Most physicians can recall a certain patient who defines why they chose to pursue medicine. For me, that patient is Mrs. Jones*. Mrs. Jones had struggled with multiple conditions including diabetes, high blood pressure, and obesity for many years. As her primary care physician, I sensed her feelings of hopelessness and helplessness – of being out of control.

One day, we had a frank conversation about her weight and how it was affecting her overall health. Something clicked within Mrs. Jones that day. She transformed into the model patient, making vital changes to her lifestyle. She began working with a nutritionist, changed her diet, and started exercising. Over the next six months, she lost weight, came off several of her medications, and drastically improved her health and overall sense of wellbeing. I had the privilege of partnering with Mrs. Jones, sharing information which influenced some of her behaviors, propelling her to being highly engaged in her health. If only I could bottle that “something that clicked” and give it to each and every one of my patients!

Mrs. Jones personifies the reason I chose to pursue medicine. From an early age, I had a fascination with health and wellness.  As a gymnast for more than 10 years, I gained a deep appreciation for the human body.  Being an athlete taught me the body is like a temple — a majestic entity that can propel us to soaring heights, meanwhile housing our inner spirit and soul.  I also came to realize that this majestic entity must be safeguarded and cared for each and every day in hopes of carrying us forward.

My curiosity and fascination with all things health naturally put me on a trajectory towards medicine. I had a deep seated passion to teach others to care for their health and wellness. Before attending medical school, I was a grassroots community health organizer working as an AmeriCorps Volunteer with the Texas Department of Public Health, going door to door in low-income neighborhoods teaching people about their health.  I planned programs such as cooking classes and support groups and built community gardens, all with the goal of helping communities and individuals become more successful with their health outcomes.

So where am I going with this? In my life’s journey of understanding health and working with individuals to help them achieve health and wellness, one thing stands out: when a person understands their health and is actively in charge of their health, they are empowered to achieve success. Mrs. Jones is living proof of that. She is the definition of an activated and engaged patient. Once she had complete understanding of her disease processes, she proactively modified her behavior, managed her health, and partnered with the health system, ultimately achieving excellent health outcomes.

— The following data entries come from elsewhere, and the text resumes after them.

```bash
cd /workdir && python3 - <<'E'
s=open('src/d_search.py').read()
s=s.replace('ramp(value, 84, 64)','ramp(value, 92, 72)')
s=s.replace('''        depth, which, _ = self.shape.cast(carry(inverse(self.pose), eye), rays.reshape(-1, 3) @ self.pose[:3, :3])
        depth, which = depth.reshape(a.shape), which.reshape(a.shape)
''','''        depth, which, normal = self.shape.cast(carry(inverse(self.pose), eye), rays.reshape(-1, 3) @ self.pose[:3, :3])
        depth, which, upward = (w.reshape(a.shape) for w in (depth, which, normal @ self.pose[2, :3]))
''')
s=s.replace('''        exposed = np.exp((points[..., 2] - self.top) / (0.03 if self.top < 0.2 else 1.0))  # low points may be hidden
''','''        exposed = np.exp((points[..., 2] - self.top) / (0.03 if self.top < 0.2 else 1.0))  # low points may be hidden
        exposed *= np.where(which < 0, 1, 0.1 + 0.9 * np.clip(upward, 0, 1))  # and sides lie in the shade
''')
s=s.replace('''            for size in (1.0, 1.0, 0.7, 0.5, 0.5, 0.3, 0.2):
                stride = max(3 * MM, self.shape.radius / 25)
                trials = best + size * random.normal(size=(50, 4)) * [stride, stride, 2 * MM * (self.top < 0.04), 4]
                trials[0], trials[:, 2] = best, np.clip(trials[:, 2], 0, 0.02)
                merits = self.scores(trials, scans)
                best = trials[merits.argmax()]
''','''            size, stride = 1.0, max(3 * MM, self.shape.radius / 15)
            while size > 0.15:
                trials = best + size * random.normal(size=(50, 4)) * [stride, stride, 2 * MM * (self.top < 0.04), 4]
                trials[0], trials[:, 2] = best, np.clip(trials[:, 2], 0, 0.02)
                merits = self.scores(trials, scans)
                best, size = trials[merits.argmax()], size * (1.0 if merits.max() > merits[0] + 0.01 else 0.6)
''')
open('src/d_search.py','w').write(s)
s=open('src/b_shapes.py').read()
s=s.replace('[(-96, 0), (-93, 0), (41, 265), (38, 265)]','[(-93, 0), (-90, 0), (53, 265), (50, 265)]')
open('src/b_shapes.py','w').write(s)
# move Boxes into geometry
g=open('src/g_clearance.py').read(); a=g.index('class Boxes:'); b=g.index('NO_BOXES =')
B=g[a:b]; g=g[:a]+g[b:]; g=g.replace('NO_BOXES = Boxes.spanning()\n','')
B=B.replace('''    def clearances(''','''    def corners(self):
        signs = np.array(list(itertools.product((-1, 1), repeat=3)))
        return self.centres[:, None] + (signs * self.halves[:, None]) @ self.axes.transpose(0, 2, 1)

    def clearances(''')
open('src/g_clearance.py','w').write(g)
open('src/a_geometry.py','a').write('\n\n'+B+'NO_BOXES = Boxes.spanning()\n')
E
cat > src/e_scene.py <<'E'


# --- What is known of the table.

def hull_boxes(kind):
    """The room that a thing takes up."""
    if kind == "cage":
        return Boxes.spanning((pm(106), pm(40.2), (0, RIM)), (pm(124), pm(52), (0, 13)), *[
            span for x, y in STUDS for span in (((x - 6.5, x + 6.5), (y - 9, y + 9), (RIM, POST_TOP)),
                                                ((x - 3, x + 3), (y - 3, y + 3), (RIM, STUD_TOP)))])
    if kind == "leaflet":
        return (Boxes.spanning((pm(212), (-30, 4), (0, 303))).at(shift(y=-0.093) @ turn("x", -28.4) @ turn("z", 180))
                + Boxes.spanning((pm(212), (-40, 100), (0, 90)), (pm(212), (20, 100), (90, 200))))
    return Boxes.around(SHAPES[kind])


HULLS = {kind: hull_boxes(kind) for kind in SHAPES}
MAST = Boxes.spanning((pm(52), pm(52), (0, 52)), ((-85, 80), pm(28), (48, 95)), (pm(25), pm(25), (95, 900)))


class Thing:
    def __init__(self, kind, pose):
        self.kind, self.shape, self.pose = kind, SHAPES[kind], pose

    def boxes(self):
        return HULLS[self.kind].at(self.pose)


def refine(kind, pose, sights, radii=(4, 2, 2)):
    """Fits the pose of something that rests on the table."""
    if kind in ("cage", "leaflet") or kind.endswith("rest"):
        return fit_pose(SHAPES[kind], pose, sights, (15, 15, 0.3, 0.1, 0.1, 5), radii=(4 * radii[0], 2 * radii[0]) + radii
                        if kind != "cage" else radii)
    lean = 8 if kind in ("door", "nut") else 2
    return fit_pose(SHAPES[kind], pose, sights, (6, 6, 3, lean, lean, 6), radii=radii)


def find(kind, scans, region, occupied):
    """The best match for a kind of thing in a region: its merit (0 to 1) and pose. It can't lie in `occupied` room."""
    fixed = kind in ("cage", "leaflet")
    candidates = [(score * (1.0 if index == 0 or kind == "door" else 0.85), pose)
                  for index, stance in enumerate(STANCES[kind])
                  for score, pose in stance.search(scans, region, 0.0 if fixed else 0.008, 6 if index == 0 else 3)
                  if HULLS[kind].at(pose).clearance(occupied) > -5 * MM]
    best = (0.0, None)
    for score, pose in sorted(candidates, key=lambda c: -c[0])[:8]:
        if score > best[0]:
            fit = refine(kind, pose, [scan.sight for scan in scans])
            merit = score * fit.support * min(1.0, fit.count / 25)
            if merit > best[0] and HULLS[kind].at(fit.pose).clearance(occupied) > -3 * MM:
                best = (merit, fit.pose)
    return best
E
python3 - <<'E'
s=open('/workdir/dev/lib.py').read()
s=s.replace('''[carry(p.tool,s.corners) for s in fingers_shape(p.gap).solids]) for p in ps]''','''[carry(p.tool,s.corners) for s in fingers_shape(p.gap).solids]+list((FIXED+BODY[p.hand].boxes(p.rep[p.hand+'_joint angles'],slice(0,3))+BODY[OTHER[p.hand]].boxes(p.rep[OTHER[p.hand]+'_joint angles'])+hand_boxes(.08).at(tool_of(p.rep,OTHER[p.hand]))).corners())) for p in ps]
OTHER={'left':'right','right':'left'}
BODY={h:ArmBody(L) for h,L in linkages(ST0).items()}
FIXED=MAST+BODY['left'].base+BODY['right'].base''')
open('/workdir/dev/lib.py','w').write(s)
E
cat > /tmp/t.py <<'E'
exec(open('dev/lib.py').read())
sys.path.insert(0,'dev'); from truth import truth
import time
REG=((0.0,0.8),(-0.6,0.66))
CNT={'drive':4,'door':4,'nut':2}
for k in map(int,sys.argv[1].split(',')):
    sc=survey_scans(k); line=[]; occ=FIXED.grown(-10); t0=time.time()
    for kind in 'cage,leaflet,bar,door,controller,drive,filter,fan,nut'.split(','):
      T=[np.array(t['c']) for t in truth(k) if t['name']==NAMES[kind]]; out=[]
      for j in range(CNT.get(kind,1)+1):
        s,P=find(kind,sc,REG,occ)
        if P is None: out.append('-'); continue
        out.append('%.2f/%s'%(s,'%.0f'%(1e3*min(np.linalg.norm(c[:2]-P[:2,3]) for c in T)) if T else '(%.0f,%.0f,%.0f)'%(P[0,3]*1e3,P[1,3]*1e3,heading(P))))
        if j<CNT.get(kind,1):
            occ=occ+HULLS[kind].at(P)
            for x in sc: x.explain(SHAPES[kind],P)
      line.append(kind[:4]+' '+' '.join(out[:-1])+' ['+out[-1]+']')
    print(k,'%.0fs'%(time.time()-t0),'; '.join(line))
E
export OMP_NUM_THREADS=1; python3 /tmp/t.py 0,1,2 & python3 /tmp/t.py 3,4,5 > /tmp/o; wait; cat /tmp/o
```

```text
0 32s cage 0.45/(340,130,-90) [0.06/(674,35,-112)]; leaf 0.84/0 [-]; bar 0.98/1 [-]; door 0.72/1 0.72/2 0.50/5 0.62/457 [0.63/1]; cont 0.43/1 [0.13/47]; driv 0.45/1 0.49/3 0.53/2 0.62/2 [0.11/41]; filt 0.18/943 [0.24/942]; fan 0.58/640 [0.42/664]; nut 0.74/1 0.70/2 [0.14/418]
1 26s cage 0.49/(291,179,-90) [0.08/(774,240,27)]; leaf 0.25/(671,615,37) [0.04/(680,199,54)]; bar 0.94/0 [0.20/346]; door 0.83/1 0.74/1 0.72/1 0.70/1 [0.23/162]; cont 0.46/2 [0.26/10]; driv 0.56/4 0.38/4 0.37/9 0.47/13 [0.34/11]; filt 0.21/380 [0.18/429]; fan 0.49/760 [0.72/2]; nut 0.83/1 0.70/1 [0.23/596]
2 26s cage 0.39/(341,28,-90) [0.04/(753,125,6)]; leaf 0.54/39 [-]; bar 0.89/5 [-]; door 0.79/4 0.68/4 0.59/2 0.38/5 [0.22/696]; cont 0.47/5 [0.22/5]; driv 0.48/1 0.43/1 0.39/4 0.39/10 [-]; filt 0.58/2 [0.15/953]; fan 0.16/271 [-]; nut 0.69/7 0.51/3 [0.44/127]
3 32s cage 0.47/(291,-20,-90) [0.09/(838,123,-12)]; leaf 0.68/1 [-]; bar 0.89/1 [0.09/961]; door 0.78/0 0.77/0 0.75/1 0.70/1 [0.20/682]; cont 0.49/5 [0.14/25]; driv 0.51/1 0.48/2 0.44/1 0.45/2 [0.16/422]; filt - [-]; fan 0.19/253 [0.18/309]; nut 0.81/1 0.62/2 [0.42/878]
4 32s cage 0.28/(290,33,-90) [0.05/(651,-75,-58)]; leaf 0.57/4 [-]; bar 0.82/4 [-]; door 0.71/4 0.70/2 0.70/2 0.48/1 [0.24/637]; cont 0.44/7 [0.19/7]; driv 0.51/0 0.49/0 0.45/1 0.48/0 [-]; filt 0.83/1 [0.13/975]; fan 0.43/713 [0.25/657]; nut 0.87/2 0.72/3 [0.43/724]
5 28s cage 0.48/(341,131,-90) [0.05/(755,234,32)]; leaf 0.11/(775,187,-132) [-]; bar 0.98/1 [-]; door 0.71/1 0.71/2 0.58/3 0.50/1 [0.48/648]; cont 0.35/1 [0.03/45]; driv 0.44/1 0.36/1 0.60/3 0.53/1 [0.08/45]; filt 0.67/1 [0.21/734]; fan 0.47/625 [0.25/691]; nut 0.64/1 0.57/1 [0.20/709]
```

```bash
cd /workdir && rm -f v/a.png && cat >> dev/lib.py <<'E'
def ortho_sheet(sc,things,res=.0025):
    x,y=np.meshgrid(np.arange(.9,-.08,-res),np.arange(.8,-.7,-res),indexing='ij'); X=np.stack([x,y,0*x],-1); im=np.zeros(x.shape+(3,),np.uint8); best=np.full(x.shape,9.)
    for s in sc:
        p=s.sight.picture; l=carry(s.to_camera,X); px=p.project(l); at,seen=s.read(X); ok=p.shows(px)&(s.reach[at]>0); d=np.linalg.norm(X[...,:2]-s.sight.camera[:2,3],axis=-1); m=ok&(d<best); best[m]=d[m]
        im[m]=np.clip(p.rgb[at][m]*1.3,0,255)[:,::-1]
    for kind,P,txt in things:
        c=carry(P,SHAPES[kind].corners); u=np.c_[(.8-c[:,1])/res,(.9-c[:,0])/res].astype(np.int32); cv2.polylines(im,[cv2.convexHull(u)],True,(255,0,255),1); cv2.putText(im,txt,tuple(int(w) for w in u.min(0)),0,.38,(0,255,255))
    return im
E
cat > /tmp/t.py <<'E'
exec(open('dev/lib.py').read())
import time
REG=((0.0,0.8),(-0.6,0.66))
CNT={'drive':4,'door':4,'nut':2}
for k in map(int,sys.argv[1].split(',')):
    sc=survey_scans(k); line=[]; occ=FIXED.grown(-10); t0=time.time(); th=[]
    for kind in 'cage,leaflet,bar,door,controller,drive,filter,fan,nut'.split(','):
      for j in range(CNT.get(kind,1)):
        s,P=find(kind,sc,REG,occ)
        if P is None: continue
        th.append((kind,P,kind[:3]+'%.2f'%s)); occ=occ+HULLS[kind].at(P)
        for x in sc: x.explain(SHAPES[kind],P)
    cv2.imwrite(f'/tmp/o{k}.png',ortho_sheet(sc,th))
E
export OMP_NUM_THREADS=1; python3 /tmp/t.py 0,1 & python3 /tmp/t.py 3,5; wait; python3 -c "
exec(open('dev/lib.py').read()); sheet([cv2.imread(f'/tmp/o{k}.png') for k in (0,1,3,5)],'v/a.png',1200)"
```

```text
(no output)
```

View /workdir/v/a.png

There are roughly 117 million Americans living with chronic health conditions. In 2010, 86% of all healthcare spending was on persons with one or more chronic conditions. While the U.S. spends more on healthcare compared to other high-income countries, overall health outcomes are worse, including shorter life spans and greater prevalence of chronic conditions. Clearly we need to bridge the gap between healthcare spending and better health outcomes.

There are many studies in the literature which show that patients who are activated and engaged in their healthcare have lower BMI’s, lower average blood sugar levels, better blood pressure control and normal cholesterol levels. Yet, engaging patients continues to be an elusive goal. Why aren’t there more folks with success stories like Mrs. Jones? We need more effective mechanisms in place, restructuring healthcare to empower and engage patients.

At Valeet Healthcare, our mission is to provide both patients and healthcare systems with the tools to become true partners in healthcare. We aim to provide the “something that clicks” for patients, transforming them from mere recipients of care into engaged active participants of their care.  We also give healthcare providers tools to do this effectively. If health systems work with patients hand-in-hand to help them holistically understand their needs, and if patients can better understand their conditions, they can take charge of their health. These partnerships will fuel empowerment and engagement and result in better health outcomes at a lower cost.

*Name changed for privacy

Sima Pendharkar

Author Sima Pendharkar

Dr. Pendharkar, MD, MPH, FACP is a hospitalist and patient advocate with a passion for ensuring that patients are successful in their health outcomes. She has worked as a hospitalist in a number of institutions gaining a deeper understanding of the systems. She is committed to creating a solution to help patients, providers and healthcare organizations each succeed in their health.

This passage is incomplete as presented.